This week's Kosher Today responds to two readers – one who also a frequent visitor here – who criticized the publication for not disclosing the financial relationship between its editor, Menachem Lubinsky, and Agriprocessors and the Rubashkin family:
"...and we remind two readers who contacted us about last week's Agri
story that both this publication and I do have a historical bias when
it comes to protecting the supply of kosher food, especially meat. I
have gladly represented them as a professional marketer in the past and
have the highest trust in our kashrus agencies and government agencies,
so nothing new there!"
This issue isn't up on the web yet. The above quote was left as a comment to this post by Chaim Yankel, one of those two readers, who noted:
Well, well... it IS something new to the vast majority of KT readers
that had zero idea that the author of the articles was on Agri's
payroll.
Understand this well: Lubinsky has worked as a paid consultant for Rubashkin. His duties included dealing with parts of the PETA scandal and other Rubashkin troubles. Yet, writing in his industry trade publication in defense of Rubashkin, he does not disclose this relationship until outed.
This is what Orthodoxy is today. Dishonest, rotten to its very core.
Meanwhile, writing (belatedly) on the latest NY Times coverage of the Conservative Movement's Hechsher Tzedek, YLove sides with the Orthodox rabbis who have assailed the Hechsher Tzedek:
…From R' Chaim Ozer Grodzienski to the Chofetz Chaim to today's Orthodox leaders, the idea of "interdenominational cooperation" within the various Jewish "denominations" is largely eschewed at worst, and severely curtailed at best. With the possible exception of anti-missionary campaigns, there is virtually no issue regarding Jewish observance that will get the "denominations" -- which range in belief from "personal autonomy" and "decide your own laws" to "do not depart from your ancestors' ways in the slightest" -- to "agree upon." And indeed, this was a primary if not the main issue when when the Jewish Press ran the article in January:
In December 2006, a call came from outside the sphere of Orthodox kosher certifiers for a tsedek heckscher or justice certification that would ensure that kosher food producers “have met a set of standards that determine the social responsibility of kosher food producers, particularly in the area of worker rights.”
The [Orthodox Rabbinical Organization] views the suggestion as an attempt by those outside the observant community to infiltrate and dilute the existing framework of kashrus certifications.I am right there with my esteemed rabbis on this point.

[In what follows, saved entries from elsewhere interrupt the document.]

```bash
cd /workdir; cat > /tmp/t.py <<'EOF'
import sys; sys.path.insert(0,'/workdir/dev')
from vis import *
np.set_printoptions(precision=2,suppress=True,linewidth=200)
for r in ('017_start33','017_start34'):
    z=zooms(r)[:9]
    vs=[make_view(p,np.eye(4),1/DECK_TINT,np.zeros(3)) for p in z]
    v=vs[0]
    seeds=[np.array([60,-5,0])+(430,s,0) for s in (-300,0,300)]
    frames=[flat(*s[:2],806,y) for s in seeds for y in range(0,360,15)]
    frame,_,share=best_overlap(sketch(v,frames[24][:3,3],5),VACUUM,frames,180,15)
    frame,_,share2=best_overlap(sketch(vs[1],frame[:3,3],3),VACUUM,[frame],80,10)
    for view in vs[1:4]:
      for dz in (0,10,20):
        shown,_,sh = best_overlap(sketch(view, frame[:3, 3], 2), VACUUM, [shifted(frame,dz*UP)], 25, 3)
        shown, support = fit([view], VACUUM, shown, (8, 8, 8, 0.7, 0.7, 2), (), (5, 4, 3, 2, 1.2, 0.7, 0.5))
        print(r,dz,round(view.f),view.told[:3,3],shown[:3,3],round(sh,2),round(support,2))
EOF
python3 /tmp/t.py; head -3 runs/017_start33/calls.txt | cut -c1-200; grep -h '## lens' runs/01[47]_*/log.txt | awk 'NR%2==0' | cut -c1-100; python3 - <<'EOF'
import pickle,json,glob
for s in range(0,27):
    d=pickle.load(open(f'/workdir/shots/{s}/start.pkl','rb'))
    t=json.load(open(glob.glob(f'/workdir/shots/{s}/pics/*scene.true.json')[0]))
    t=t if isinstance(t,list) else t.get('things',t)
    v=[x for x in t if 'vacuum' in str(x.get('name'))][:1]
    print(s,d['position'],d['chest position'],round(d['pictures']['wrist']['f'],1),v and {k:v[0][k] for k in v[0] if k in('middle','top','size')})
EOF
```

These things need to be addressed by the haredi communities themselves.…
I could not disagree more. The Orthodox world has proved itself incapable of handling this and many other issues. Only "outside" pressure – be it from Conservative rabbis or, better yet, the Federal government – will ever bring change.
But YLove isn't blind to the reality around him:
…Are we really unable to enforce -- either practically or economically -- the Shulchan Aruch's definition of "legal obligation"? There is no concept of "you shall not assist a EEOC law violator" in Jewish Law, but there IS a recurring theme of ein mesaye'in l'ovrei aveirah - you are not supposed to assist a sinner in the commission of his sin.
Would we buy free porn for masturbatory teenagers? Would we offer "free fill-up on premium for all getaway cars"? Obviously not. We do not give people additional sins or "beef up" people's already-being-committed sins.
While external, nebulous "standards" derived from "verses in Deuteronomy" do originate from "alien impositions" as the Jewish Press Op-Ed piece stated (apparently), my fear is that we could create an environment where, for the food service industry, the entire Choshen Mishpat, the entire body of Jewish civil and labor laws, is effectively relegated to irrelevance and impertinence.…If we can get food lelo chashash tevel orlah u'shvi'is, we should be able to get food lelo chashash gezel, oshek v'ribbis. Ha'meivinim yavinu v'yaskilu.
Well said. But YLove misses (or skirts) a fundamental point – haredi society is a thugocracy. It is run by thugs (a.k.a., kanoim) and despotic, often elderly rabbis who behave like Sudanese warlords as often as not. Change ain't gonna come, Yitzchok, until transparency and democratic governance comes to haredi society. When's that gonna happen? It rhymes with ever, my friend.